Nick Littlehales is Ronaldo’s sleep coach and has also worked with NBA and NFL teams as well. And according to a profile done on him recently by The Independent, he doesn’t buy the rule about getting a traditional eight hours of continuous sleep. He feels that when one does that “it creates unnatural rhythms” which in turn means that a person’s least productive part of the day will be between one and three in the afternoon.
Instead, Littlehales tells his clients to take five 90-minute “sleeps.”
An hour and a half before Ronaldo goes to bed, he will turn off his phone, stop watching television or any other screens.
Littlehales advises his clients to sleep in the foetal position in fresh laundry – you imagine Ronaldo has someone to change his sheets for him – and he disdains the kind of luxury mattresses that claim to hug the body’s contours.
“All you need is 10 centimetres of foam,” he said. “Why, when you go camping and start sleeping on a thinner mattress do you wake up feeling fantastic? I’ve been working with Team Sky for a number of years and during every Tour de France, Giro d’Italia or Vuelta a Espana, we go ahead to the hotels making sure the cyclists sleep on exactly the same mattress every night.”

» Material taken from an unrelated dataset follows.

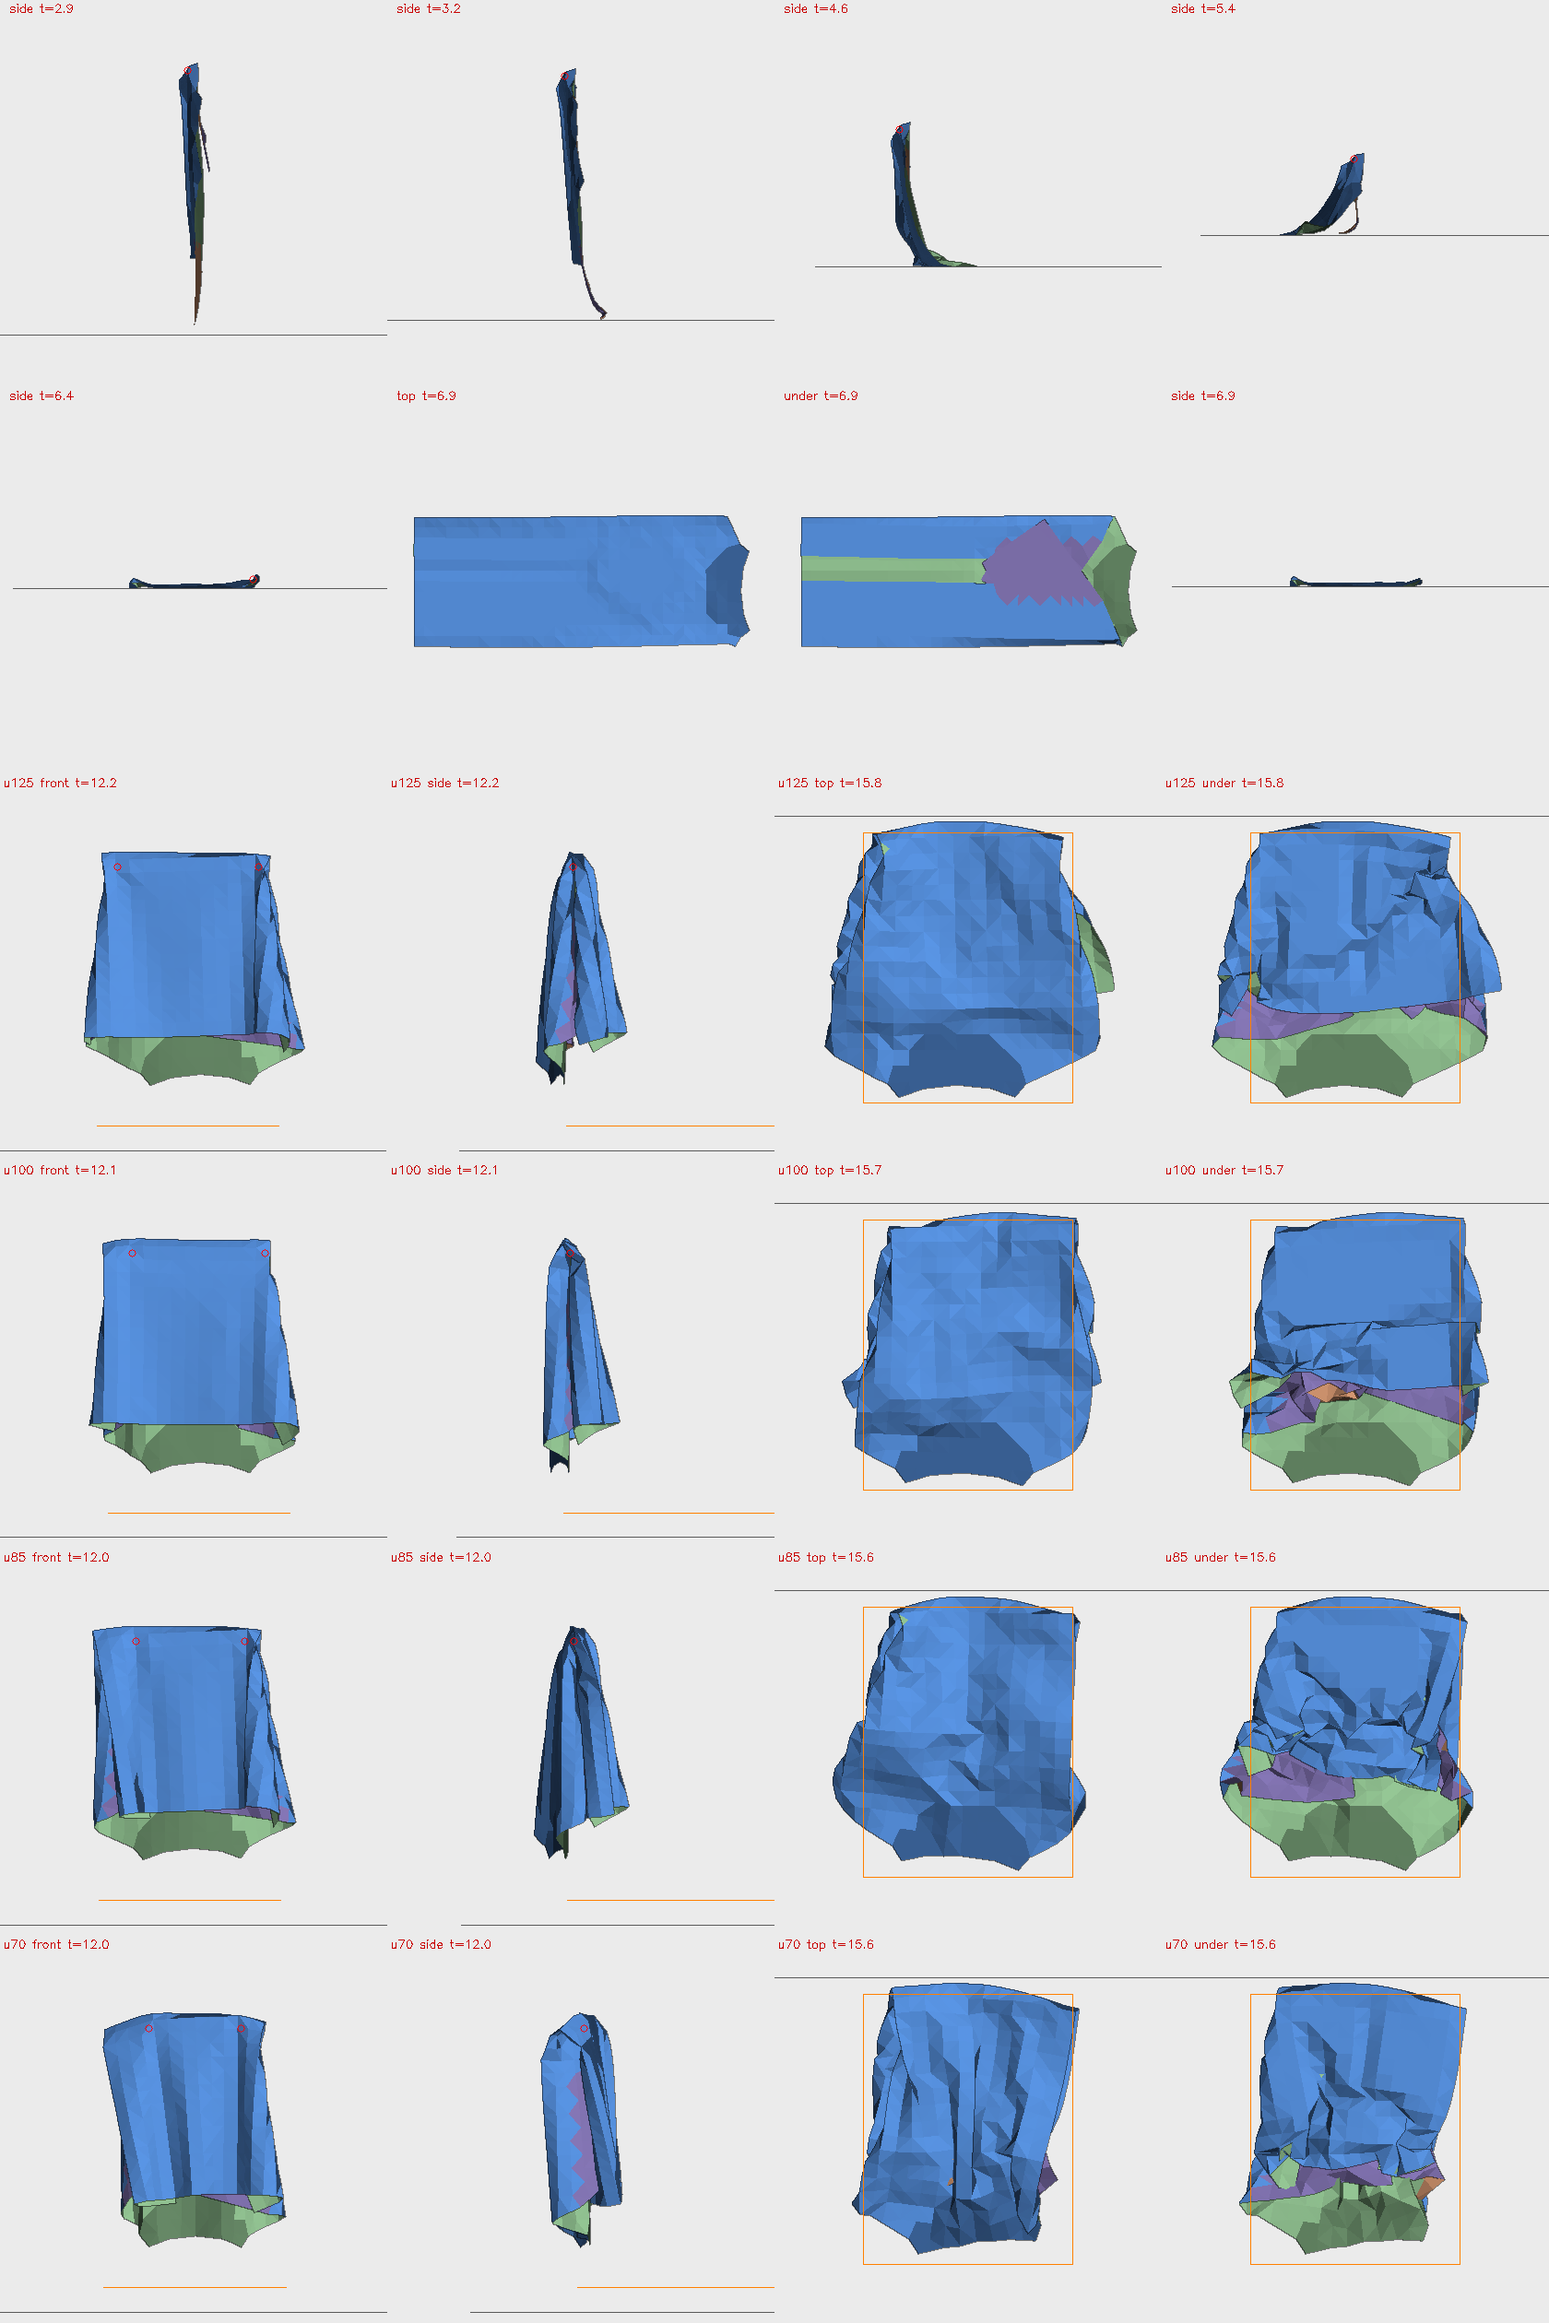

Littlehales also recommends, reports The Guardian, black-out curtains, a room temperature of 61 to 64 degrees, filters in the HVAC system that remove allergens from the room, nasal strips to prevent mouth-breathing and “a small dawn light simulator that emits gradual light to replicate the natural circadian process of sunrise.”
Got all that? Good. Now get out there and get some sleep.